The research is structured along the following themes:
- Interactive effects of feather mosses and dwarf shrubs on tree seedlings following disturbance.
This project specifically focuses at addressing questions that improve the knowledge about how conifer and broadleaved trees respond to abiotic and biotic factors in forests of different disturbance history including those of a changed climate. Much of this work is focused on the role of feather mosses to provide nitrogen input to soils and in mediating climate change effects on tree growth. This will in turn be useful in predicting in which sites and under what conditions mosses and dwarf shrubs are most likely to be influenced by forestry operations and under what conditions understory (mosses in particular) will impact regeneration of different forest species. - Effects of fire on the regeneration of native and exotic tree species and soil properties.
The work in this project is directed to study how tree seedlings respond to orders of fire severity and different charcoal types produced from prescribed burning on soils of varying productivity. Part of this work is also directed to better understand how biochar from forest residues impact on tree growth and biogeochemical cycling of boreal forest ecosystems.As such we expect this work will provide fundamental knowledge that should enhance our understanding of the mechanisms underpinning the effect of fire on forest recruitment, and yield new insights as to how forest management practices can improve natural regeneration and growth of desired tree species. - The role of soil biotic interactions in regulating growth of exotic tree species.
This project explores the role of soil biota in influencing the growth of the non-native Pinus contorta introduced to Swedish plantations. This work will provide new understanding of the mechanisms for why some exotic tree species can function so well in their new environment, and will provide useful insight of help for production forestry dealing with exotic species. - The effects of atmospheric N deposition on ecosystem C balance and tree growth.

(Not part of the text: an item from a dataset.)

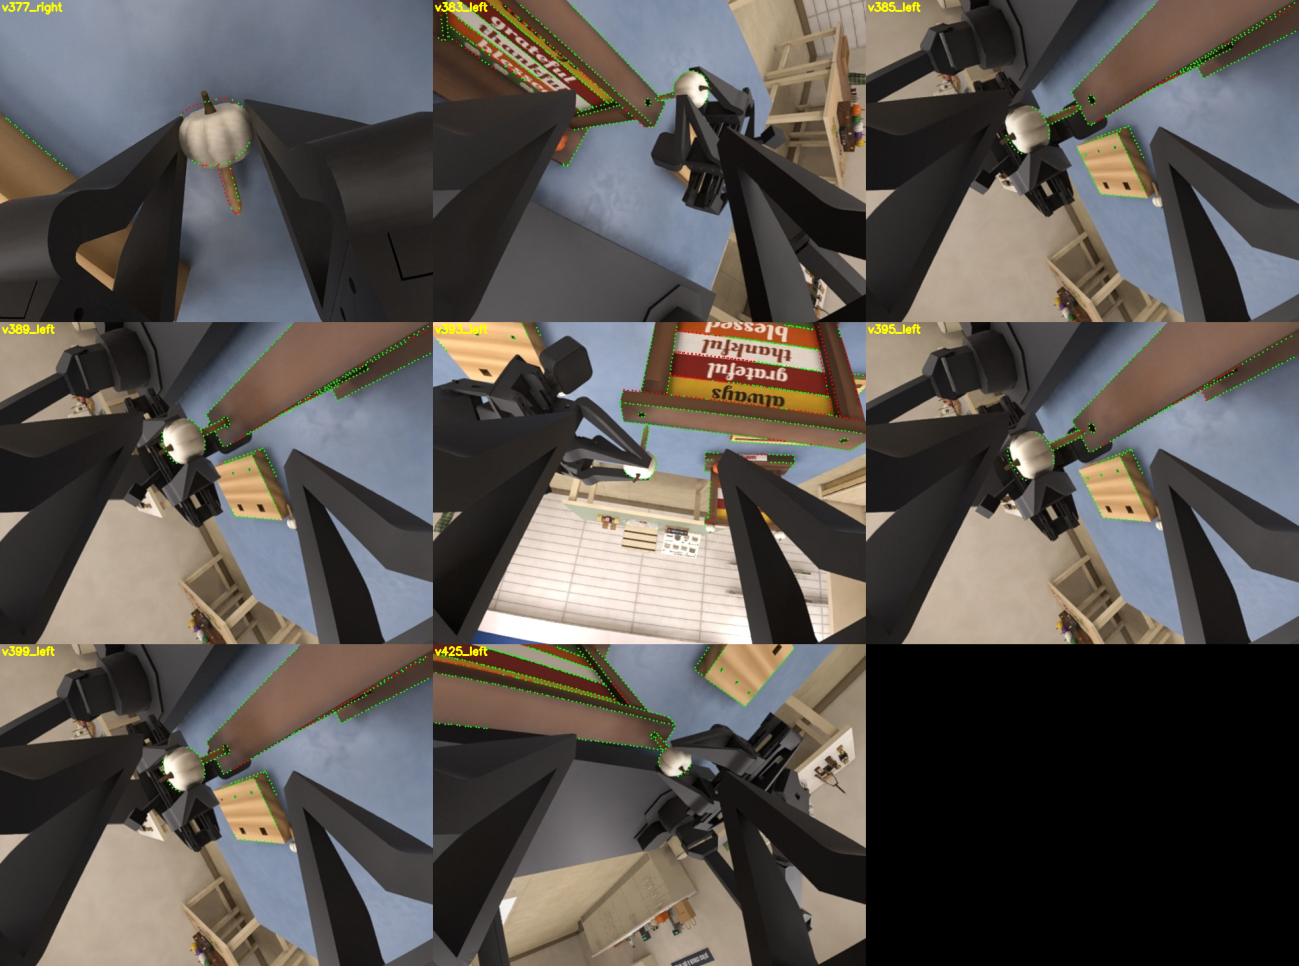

The aim of this work is to understand how environmental nitrogen pollution via atmospheric N deposition lead to changes in the net carbon balance of boreal forest ecosystems. We seek to do this by understanding how aboveground biomass pools change in response to simulated atmospheric N inputs. We subsequently investigate how C sequestration in the soil changes, due to a variety of mechanisms including changes in the quantity and quality of litter inputs, as well as changes in microbial community composition, and decomposition rates. This work will provide advanced understanding of how aboveground biomass production by trees will respond to global change.
Major research achievements
- Discovering that accumulation of C in boreal forests in the long term absence of fire arises primarily from mycorrhizal fungal residues, rather than from plant litter as per previous dogma. These findings were published in Science and profiled in commentaries in both Science and Nature as well as in the worldwide media.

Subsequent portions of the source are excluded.